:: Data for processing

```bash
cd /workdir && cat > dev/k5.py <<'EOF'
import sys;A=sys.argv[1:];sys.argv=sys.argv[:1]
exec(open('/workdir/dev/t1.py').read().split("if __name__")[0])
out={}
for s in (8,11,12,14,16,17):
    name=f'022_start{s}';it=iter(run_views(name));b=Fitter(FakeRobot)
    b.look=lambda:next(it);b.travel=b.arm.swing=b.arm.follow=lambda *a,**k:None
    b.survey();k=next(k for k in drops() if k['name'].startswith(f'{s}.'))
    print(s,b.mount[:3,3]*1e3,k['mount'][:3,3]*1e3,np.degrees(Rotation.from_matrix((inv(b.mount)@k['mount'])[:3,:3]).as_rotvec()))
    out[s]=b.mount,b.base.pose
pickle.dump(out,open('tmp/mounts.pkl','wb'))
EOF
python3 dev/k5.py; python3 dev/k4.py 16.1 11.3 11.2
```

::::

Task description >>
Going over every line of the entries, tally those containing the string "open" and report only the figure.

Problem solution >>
2